Sif gradually became aware of voices. It sounded like an argument, insistent but quiet. She opened her eyes. Falthejn’s trinket still filled the cavern with a hard-edged light, but she could see the early dawn’s light filling in shadows toward the cave’s mouth.
“Madness,” said Hrothgar. “Twelve’s eyes, they’ll kill us before the day is out.”

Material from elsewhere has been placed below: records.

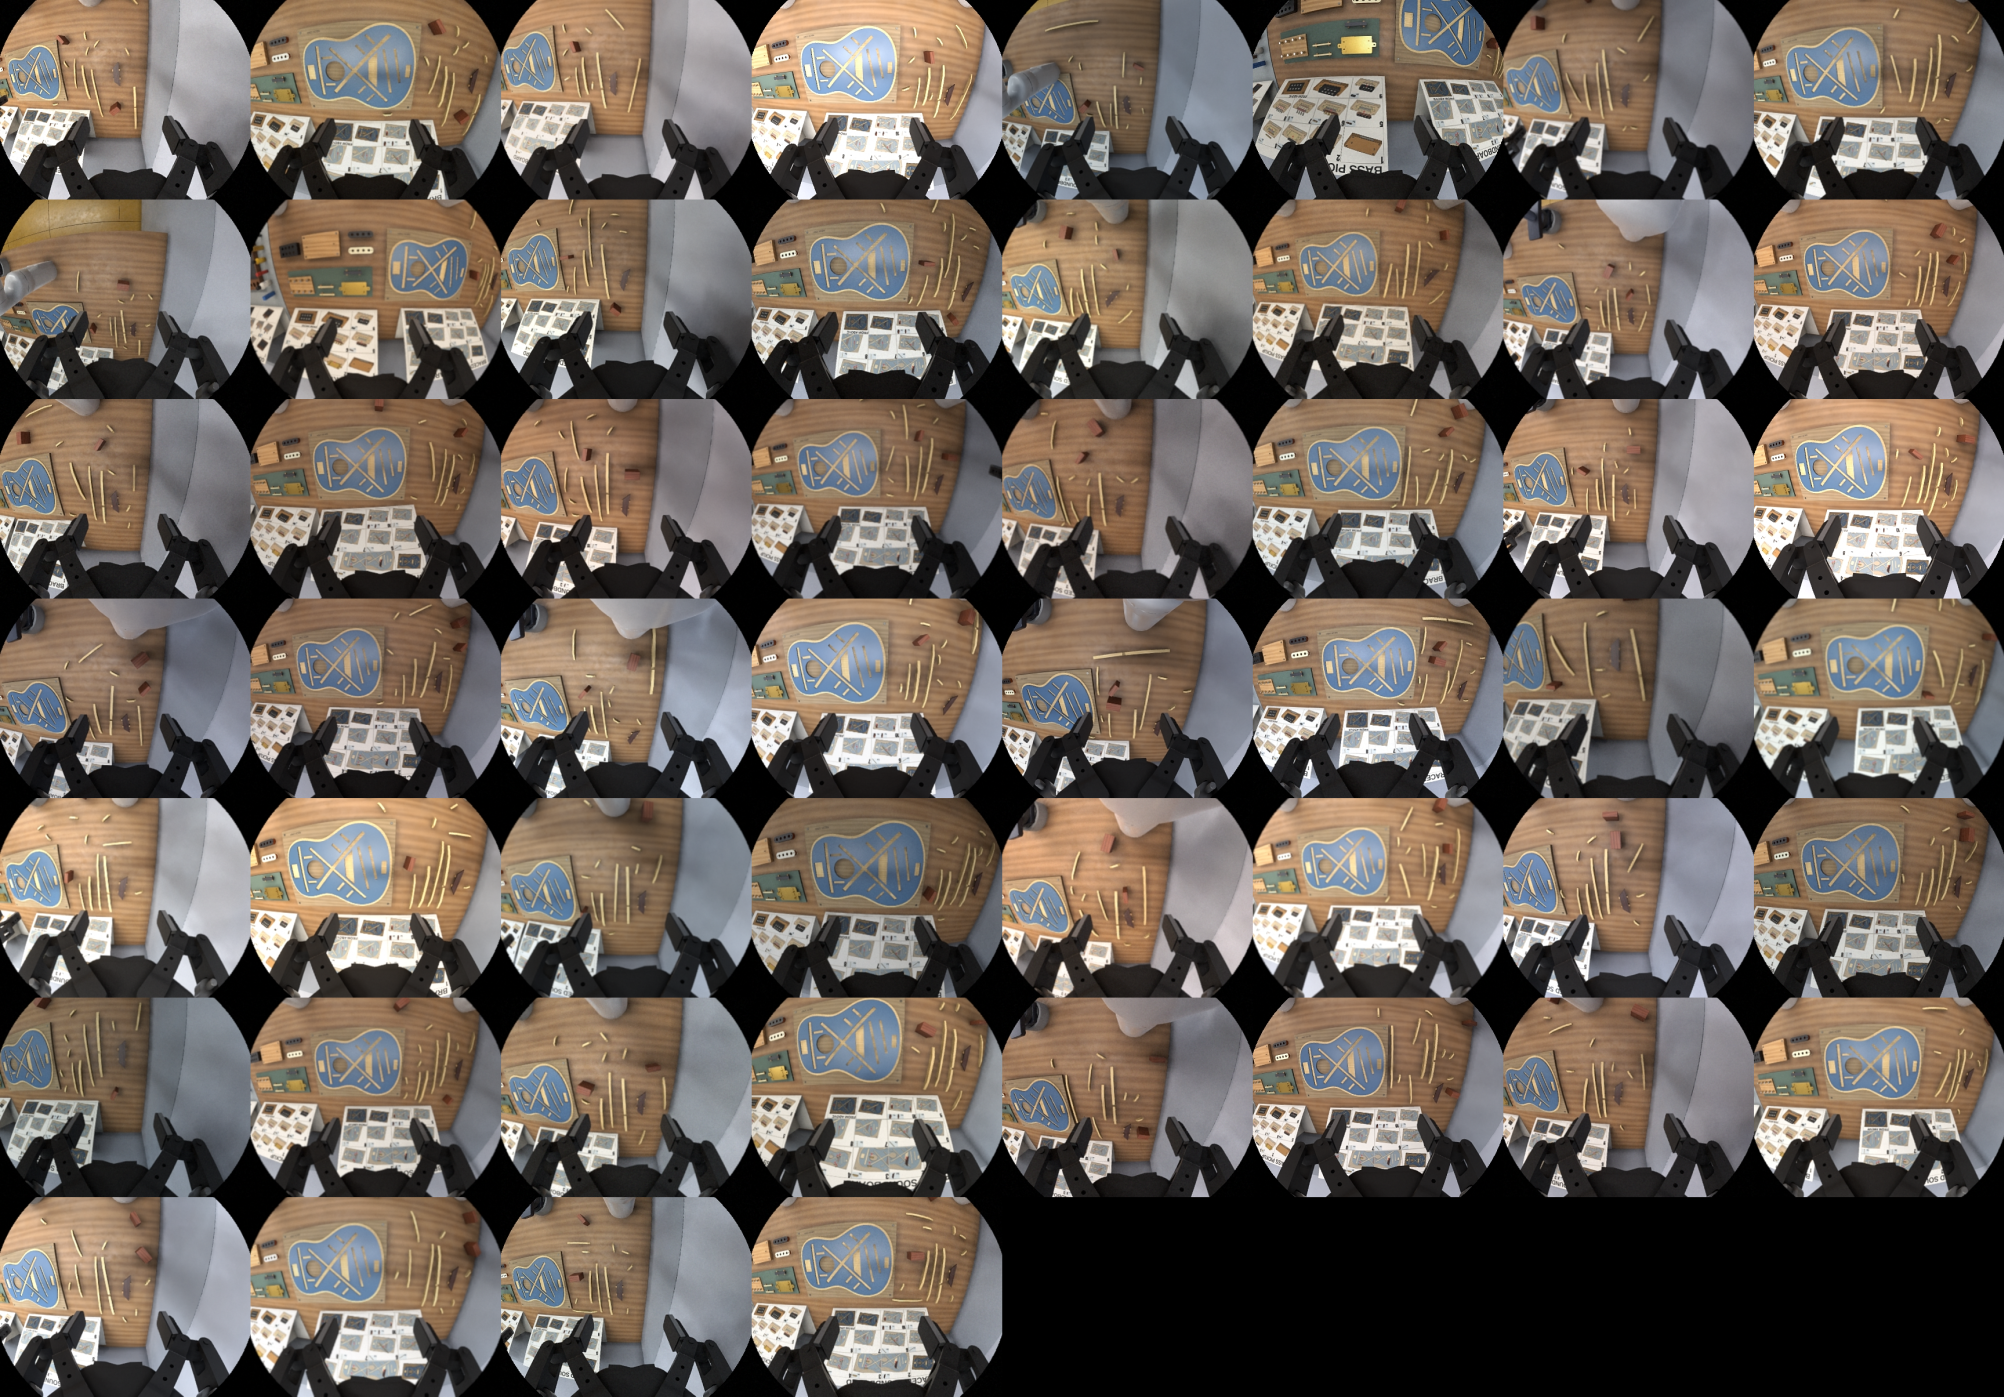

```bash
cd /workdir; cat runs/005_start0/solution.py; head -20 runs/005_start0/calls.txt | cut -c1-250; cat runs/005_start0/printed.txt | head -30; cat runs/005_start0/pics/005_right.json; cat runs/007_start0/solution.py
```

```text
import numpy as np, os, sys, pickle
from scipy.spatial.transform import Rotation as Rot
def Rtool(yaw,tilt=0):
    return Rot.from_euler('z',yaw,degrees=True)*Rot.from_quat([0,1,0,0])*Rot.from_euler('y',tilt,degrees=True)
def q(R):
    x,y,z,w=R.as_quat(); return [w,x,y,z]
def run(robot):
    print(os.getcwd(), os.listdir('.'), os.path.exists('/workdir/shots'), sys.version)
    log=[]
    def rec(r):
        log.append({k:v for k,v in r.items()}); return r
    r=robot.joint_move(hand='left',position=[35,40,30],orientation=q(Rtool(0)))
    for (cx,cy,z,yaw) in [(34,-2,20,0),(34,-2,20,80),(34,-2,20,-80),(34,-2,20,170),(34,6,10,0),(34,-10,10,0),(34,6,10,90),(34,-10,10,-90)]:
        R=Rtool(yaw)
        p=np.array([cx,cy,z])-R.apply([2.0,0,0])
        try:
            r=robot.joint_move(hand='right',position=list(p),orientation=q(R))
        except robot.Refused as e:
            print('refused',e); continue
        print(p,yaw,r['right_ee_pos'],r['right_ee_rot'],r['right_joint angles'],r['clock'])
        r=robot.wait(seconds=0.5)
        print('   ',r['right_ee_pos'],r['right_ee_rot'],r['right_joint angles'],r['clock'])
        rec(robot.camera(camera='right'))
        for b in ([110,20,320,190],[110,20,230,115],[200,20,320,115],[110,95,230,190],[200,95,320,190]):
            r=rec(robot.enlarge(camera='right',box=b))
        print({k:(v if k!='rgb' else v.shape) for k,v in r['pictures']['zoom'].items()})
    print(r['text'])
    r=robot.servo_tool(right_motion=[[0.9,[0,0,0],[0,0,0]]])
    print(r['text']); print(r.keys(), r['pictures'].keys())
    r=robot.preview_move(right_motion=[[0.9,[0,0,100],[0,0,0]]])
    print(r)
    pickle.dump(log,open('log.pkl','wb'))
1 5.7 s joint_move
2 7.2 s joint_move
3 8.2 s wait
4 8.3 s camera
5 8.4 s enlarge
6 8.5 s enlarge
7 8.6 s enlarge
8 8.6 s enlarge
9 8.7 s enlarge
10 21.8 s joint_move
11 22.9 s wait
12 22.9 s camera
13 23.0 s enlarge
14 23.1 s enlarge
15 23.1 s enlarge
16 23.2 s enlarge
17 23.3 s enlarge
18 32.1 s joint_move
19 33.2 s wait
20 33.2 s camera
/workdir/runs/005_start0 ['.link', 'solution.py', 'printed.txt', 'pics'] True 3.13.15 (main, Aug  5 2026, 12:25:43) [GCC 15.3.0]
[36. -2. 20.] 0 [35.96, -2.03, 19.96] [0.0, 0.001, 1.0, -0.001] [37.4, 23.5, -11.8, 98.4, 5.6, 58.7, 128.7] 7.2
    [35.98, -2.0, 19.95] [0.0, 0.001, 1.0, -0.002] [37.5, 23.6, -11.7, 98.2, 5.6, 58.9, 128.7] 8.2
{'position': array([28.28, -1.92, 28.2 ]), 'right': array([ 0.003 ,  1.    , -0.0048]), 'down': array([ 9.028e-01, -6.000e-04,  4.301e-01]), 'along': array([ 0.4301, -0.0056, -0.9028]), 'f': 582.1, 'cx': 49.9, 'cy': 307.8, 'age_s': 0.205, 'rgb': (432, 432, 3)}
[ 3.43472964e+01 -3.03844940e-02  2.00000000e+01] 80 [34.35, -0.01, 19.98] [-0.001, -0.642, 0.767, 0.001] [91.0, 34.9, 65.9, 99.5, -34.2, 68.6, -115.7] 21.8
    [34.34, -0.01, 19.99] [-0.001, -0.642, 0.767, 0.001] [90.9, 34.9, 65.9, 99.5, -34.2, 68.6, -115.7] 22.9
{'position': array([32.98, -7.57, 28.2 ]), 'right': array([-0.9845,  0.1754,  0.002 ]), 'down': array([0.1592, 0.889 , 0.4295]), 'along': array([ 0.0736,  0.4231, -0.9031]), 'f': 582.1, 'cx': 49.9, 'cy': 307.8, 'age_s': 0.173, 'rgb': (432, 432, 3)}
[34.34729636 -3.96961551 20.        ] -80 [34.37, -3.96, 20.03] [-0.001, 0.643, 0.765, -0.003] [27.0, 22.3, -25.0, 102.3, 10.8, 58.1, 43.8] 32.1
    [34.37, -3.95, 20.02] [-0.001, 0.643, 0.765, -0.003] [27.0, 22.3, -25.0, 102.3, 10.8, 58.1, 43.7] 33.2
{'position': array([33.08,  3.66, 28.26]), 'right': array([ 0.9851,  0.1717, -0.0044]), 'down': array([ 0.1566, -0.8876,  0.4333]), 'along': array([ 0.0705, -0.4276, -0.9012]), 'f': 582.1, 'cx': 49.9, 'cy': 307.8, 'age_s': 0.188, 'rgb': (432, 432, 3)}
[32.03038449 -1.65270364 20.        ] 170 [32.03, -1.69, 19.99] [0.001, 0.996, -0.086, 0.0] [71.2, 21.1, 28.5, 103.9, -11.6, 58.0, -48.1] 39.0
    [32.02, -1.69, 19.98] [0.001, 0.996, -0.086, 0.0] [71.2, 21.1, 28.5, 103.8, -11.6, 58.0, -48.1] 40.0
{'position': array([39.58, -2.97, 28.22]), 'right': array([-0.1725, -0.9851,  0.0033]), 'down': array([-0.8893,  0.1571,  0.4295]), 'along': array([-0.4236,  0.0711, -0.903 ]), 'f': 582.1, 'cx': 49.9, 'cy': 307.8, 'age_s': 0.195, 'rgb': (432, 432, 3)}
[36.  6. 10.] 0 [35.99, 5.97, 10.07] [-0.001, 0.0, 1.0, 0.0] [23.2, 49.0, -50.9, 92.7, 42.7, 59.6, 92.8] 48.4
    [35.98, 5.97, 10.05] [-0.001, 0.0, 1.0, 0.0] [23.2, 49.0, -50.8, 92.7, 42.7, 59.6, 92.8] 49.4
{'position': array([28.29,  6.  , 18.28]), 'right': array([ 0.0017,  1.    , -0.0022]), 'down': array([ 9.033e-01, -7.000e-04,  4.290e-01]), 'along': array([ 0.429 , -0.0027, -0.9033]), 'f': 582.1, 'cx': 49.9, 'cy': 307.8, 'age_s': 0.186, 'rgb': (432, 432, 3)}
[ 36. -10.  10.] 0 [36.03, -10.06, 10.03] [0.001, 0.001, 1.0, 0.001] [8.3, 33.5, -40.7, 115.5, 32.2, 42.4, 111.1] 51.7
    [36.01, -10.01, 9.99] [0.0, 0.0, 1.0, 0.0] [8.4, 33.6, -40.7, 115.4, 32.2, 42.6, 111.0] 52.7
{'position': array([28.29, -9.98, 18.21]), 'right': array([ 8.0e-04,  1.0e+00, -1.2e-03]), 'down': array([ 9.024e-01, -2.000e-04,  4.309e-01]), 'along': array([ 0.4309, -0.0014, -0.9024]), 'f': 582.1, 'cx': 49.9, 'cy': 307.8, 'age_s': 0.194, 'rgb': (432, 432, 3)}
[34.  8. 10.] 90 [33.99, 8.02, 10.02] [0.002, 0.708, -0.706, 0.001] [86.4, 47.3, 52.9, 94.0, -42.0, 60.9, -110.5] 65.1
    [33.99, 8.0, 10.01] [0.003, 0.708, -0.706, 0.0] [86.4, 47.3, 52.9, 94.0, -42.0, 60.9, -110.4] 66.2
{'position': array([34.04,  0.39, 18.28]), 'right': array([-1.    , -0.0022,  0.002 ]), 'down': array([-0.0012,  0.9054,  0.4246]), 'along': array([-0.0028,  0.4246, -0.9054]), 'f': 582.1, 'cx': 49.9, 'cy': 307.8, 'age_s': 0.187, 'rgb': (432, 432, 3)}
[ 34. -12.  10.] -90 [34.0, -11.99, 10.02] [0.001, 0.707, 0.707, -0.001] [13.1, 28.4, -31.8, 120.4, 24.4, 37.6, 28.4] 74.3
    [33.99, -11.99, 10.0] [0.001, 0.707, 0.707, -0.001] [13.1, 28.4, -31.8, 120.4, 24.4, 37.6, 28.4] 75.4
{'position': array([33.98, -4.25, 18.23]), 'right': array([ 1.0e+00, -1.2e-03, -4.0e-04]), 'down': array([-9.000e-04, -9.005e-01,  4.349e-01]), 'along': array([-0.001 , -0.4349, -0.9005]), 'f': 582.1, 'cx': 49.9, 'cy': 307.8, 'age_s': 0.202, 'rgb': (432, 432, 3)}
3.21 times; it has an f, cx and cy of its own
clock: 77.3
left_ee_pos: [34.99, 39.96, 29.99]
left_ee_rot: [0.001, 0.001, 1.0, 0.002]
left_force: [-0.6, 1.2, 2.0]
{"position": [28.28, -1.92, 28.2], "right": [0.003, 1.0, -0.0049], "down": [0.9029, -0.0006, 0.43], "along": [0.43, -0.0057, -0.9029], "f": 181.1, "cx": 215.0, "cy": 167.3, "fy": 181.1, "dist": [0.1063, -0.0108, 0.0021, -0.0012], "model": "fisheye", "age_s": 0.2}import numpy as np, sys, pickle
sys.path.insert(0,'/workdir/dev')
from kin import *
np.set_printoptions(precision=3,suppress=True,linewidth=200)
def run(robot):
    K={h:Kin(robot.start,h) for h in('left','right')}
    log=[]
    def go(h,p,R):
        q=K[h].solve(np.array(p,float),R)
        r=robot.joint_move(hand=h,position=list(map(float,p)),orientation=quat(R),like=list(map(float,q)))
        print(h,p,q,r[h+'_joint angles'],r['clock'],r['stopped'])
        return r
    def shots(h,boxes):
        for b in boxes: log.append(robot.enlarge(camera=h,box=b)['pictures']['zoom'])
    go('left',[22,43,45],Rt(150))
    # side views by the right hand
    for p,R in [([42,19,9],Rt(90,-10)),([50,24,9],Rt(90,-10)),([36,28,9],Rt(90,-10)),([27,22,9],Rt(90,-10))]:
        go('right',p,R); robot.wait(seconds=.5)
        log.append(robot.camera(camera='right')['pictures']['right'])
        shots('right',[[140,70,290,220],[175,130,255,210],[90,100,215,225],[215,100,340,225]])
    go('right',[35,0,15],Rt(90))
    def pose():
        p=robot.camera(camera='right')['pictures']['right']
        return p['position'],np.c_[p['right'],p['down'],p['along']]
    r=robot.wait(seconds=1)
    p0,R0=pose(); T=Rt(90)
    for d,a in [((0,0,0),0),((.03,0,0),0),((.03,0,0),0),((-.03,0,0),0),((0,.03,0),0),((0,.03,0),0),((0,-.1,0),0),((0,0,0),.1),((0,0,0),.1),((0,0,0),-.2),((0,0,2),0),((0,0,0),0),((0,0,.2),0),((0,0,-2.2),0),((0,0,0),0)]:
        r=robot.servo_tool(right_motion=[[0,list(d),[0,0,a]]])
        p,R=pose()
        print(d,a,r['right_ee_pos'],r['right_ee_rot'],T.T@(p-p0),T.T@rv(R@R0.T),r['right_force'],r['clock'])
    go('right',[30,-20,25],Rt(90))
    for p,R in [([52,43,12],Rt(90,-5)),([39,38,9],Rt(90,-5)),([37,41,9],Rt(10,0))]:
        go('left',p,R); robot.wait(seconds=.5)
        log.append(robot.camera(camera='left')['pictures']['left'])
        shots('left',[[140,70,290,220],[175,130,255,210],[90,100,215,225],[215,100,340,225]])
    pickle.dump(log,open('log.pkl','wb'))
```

Patiently, Falthejn explained, “They will not. If they will, we will leave the road, but today we are safe.”
“Not half a day ago you told us you do not see in sure things!” Hrothgar’s voice rose.
Falthejn sighed. “I cannot be completely sure,” he said. “I can come very, very close.” It sounded to Sif as though he’d said the very same thing before.
She sat up. Alfhilde showed her a smile. The feeling was genuine, but Alfhilde looked tense, like a bowstring pulled taut. If she were standing, she would have been pacing. As it was, Jakob took some of her attention, and her contribution to the conversation seemed limited to exasperated looks.
“You would risk our safety on—”
“Hrothgar,” Alfhilde said warningly. She motioned him over. She spoke softly, but Sif had always been keen of hearing, and it was no effort to overhear: “Falthejn Arnarsson is a magiker.”
“And?” Hrothgar replied.
“And he is better prepared than anyone here to tell us what is best to do.”